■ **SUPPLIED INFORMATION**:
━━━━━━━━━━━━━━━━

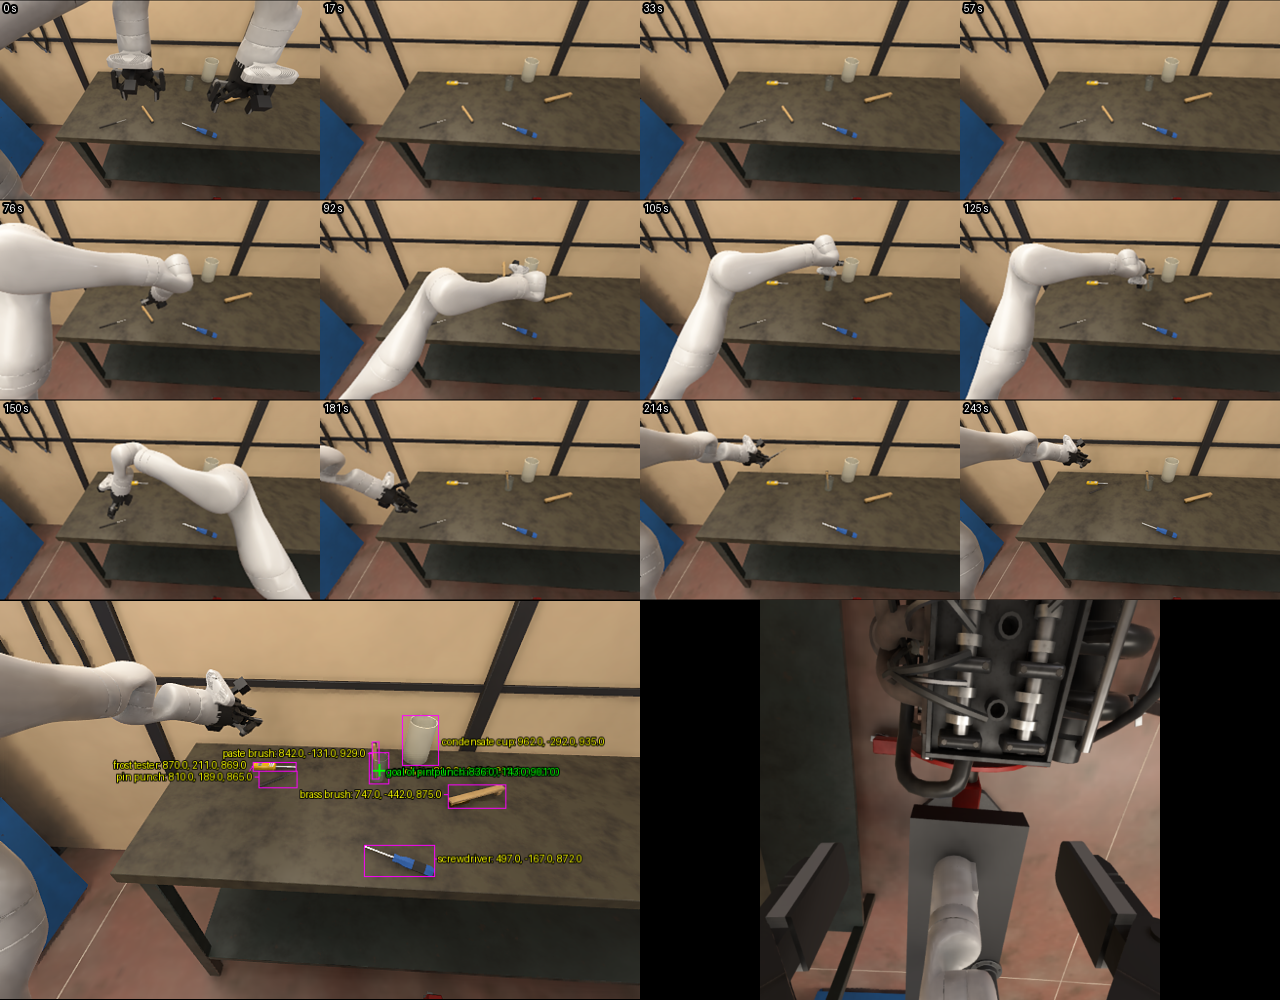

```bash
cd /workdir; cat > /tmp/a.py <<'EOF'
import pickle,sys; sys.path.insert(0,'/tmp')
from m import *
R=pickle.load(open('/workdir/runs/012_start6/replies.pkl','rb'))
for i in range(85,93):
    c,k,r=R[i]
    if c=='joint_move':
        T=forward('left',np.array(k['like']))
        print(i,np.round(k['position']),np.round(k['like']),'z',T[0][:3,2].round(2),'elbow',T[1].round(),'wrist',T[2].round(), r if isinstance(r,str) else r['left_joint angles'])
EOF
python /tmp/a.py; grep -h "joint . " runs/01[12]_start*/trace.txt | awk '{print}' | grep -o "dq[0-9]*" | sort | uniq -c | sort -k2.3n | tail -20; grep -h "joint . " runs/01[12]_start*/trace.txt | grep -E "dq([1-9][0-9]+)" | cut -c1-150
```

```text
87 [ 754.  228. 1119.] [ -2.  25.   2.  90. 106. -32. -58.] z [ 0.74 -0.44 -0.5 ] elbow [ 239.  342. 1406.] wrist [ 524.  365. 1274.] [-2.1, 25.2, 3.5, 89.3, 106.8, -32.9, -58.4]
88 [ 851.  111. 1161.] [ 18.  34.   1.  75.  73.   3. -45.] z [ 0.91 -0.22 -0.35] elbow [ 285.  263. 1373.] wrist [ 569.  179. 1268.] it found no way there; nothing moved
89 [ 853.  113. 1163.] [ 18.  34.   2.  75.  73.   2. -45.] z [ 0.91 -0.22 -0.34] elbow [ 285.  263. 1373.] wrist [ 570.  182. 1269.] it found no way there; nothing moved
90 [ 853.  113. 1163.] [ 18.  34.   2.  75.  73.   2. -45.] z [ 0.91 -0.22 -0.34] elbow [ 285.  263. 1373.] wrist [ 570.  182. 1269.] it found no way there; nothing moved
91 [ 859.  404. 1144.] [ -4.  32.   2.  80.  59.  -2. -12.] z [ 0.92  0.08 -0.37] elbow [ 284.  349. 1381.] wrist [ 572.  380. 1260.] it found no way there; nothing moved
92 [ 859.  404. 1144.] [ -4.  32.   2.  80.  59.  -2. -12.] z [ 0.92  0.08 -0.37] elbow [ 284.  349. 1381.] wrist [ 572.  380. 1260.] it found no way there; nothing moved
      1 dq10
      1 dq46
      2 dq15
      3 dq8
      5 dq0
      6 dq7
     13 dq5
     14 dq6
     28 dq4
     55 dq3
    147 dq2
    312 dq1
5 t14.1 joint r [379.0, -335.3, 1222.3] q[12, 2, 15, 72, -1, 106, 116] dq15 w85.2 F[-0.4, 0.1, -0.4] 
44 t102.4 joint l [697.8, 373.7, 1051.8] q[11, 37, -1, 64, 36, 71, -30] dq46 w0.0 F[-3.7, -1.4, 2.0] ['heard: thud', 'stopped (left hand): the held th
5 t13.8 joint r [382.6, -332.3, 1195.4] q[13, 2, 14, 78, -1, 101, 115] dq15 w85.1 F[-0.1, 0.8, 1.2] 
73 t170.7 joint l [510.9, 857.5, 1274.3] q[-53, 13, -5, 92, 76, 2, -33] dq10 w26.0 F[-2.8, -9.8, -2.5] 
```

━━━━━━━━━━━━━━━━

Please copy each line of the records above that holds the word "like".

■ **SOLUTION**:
        T=forward('left',np.array(k['like']))
        print(i,np.round(k['position']),np.round(k['like']),'z',T[0][:3,2].round(2),'elbow',T[1].round(),'wrist',T[2].round(), r if isinstance(r,str) else r['left_joint angles'])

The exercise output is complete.